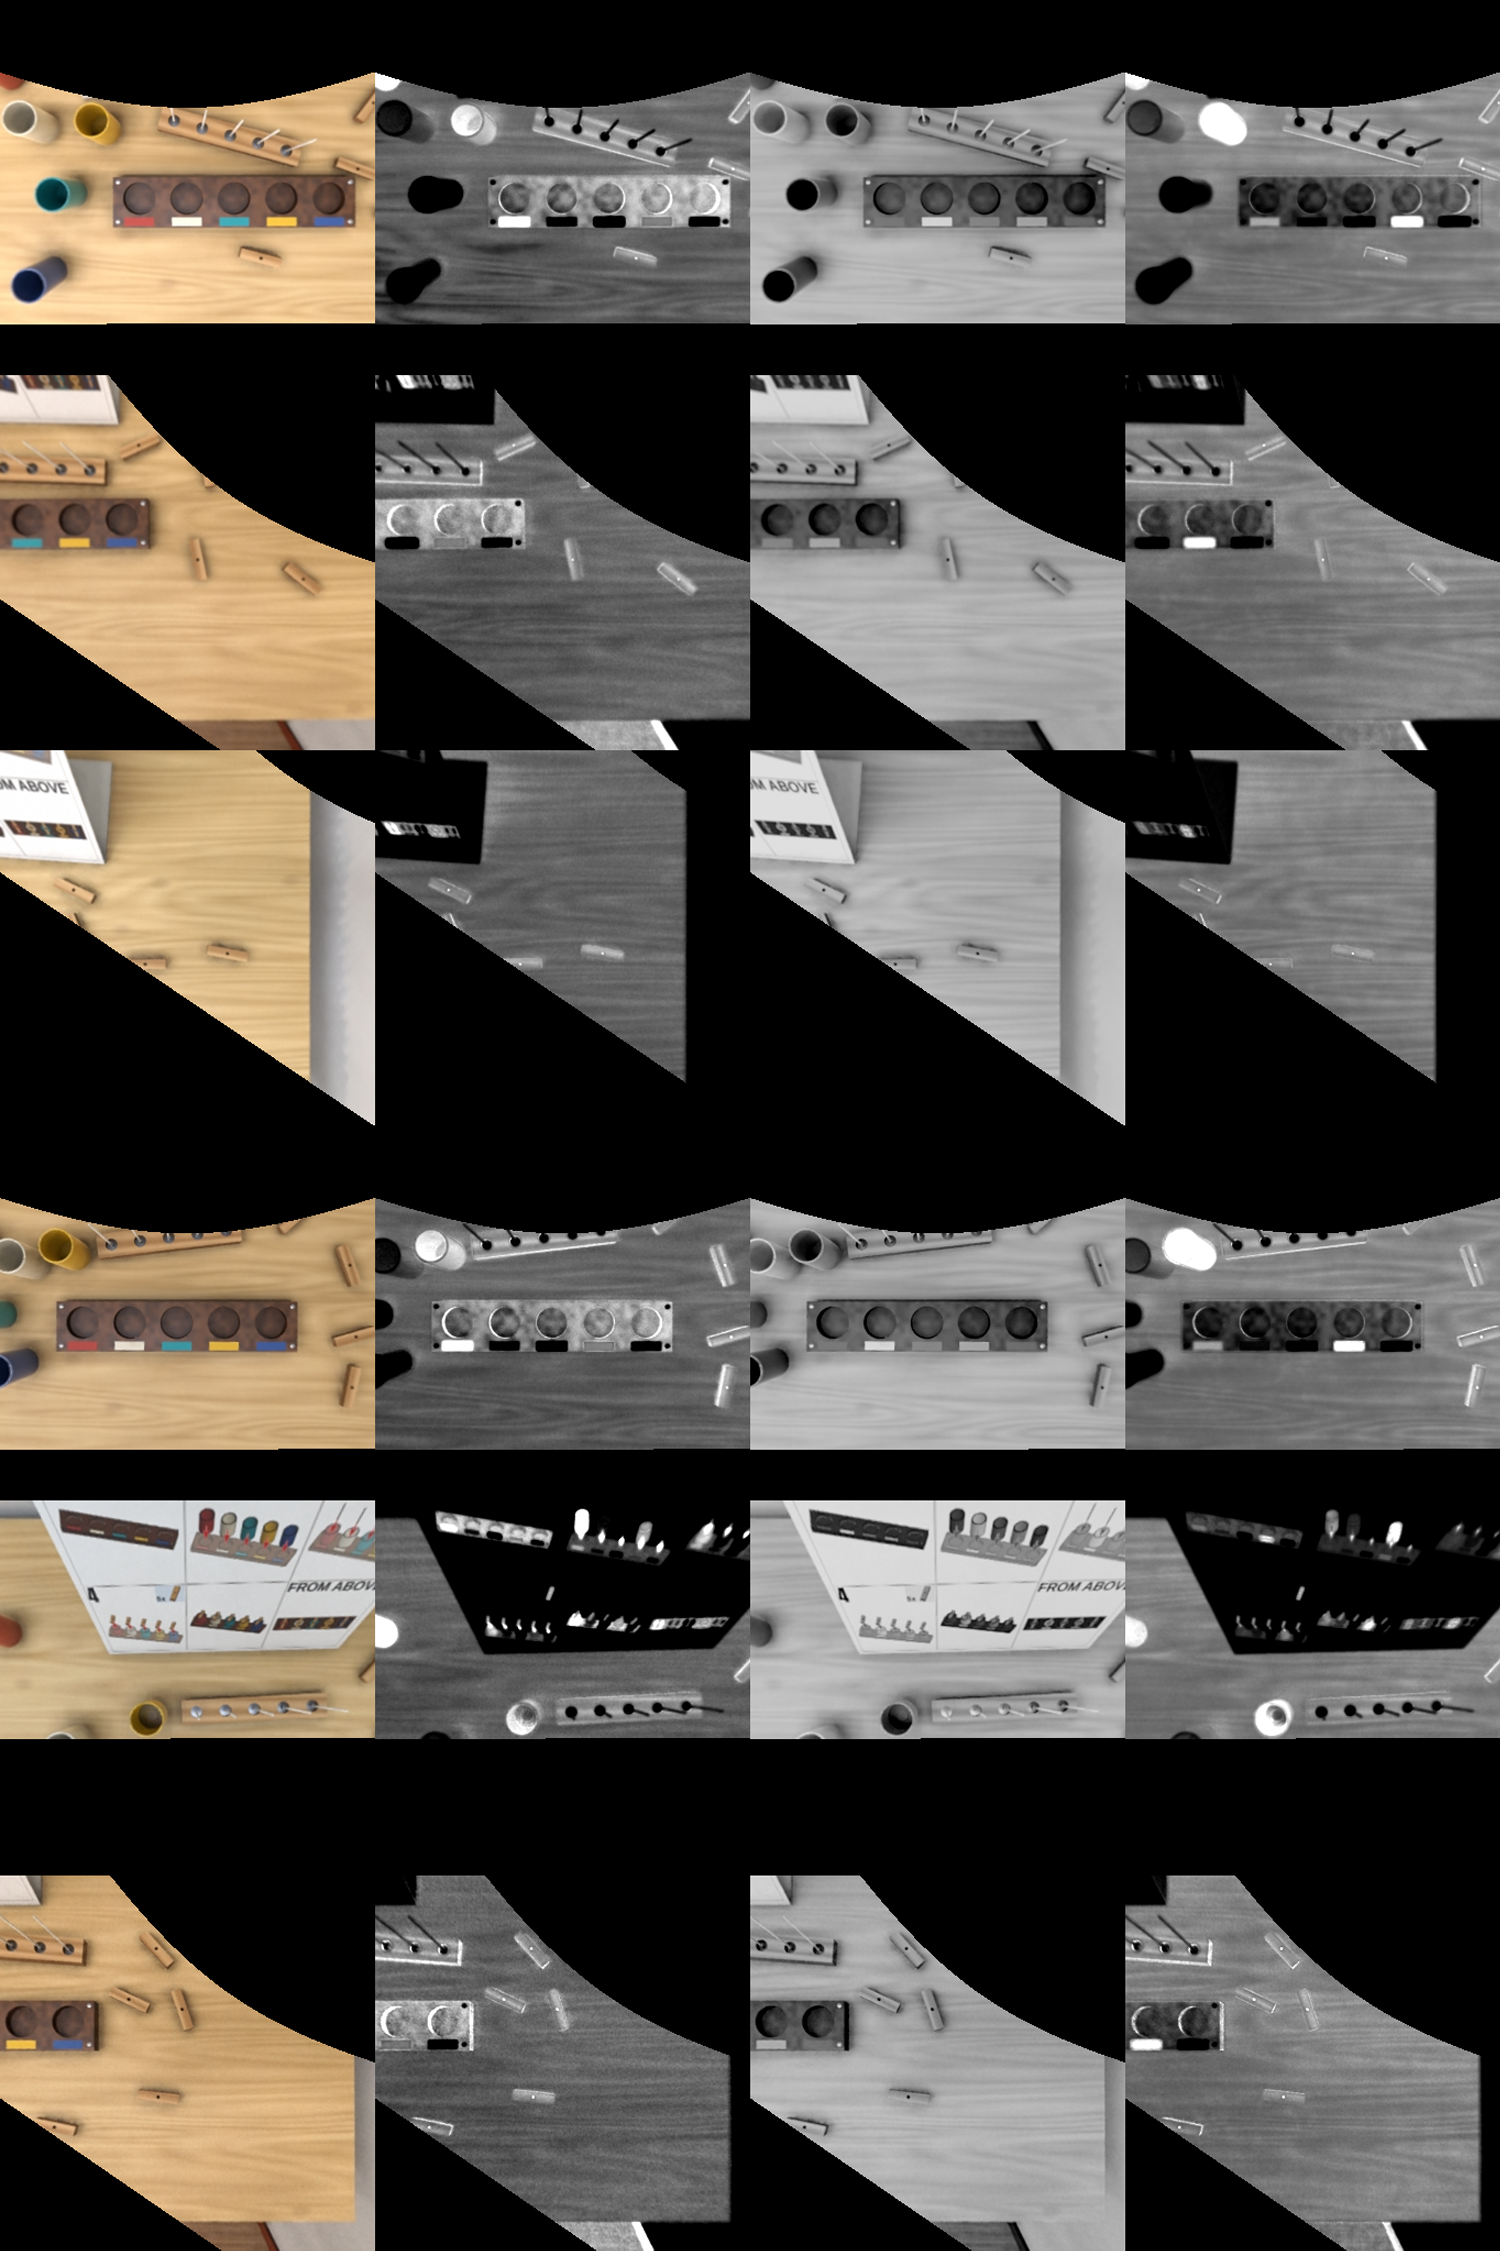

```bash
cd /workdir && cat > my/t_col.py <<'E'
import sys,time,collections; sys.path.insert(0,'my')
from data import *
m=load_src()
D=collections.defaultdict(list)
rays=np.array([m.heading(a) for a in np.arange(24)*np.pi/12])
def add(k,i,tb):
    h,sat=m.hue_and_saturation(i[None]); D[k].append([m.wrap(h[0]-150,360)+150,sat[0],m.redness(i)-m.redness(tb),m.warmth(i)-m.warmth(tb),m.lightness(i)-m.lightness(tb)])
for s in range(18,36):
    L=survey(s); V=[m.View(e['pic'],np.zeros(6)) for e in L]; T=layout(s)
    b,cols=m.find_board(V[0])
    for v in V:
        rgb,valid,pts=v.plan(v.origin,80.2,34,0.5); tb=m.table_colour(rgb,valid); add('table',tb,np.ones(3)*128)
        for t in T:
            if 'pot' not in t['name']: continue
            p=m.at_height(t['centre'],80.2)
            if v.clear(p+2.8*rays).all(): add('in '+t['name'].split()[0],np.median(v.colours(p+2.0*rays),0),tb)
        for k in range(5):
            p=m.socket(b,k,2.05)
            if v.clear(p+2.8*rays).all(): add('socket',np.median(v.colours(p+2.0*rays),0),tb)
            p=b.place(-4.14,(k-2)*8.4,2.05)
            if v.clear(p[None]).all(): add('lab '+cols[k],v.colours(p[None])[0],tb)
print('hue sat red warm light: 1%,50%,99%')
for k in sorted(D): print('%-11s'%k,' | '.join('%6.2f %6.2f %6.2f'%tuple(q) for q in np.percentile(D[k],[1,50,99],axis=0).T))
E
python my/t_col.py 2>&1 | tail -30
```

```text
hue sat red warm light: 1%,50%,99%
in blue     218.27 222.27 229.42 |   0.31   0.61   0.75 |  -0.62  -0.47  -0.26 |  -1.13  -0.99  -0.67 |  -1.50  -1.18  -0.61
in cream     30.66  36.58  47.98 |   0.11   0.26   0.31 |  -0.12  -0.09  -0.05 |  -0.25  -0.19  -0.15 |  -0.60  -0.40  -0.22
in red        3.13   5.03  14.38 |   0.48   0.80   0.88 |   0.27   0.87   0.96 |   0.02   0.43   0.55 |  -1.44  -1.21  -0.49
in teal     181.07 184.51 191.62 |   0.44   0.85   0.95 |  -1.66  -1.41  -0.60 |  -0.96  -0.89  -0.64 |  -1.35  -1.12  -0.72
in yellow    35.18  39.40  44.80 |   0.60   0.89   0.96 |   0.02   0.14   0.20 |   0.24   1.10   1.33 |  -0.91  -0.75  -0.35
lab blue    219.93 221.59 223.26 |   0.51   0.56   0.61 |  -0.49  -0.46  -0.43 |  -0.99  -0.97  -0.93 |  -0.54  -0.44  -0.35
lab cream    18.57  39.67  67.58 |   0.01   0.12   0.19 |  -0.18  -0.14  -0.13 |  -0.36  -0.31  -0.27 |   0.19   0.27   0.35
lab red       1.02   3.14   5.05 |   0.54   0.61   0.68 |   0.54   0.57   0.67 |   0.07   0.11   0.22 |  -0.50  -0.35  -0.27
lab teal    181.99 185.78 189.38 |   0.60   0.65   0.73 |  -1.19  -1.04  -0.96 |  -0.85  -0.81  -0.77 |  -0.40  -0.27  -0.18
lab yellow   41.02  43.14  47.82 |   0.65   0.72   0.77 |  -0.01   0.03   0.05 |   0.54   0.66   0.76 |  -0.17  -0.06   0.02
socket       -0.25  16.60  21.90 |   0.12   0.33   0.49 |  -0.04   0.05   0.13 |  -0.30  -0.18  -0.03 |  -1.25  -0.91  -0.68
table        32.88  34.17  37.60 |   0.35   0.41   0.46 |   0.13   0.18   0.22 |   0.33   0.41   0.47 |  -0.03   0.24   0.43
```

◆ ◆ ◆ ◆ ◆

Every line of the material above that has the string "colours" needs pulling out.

            if v.clear(p+2.8*rays).all(): add('in '+t['name'].split()[0],np.median(v.colours(p+2.0*rays),0),tb)
            if v.clear(p+2.8*rays).all(): add('socket',np.median(v.colours(p+2.0*rays),0),tb)
            if v.clear(p[None]).all(): add('lab '+cols[k],v.colours(p[None])[0],tb)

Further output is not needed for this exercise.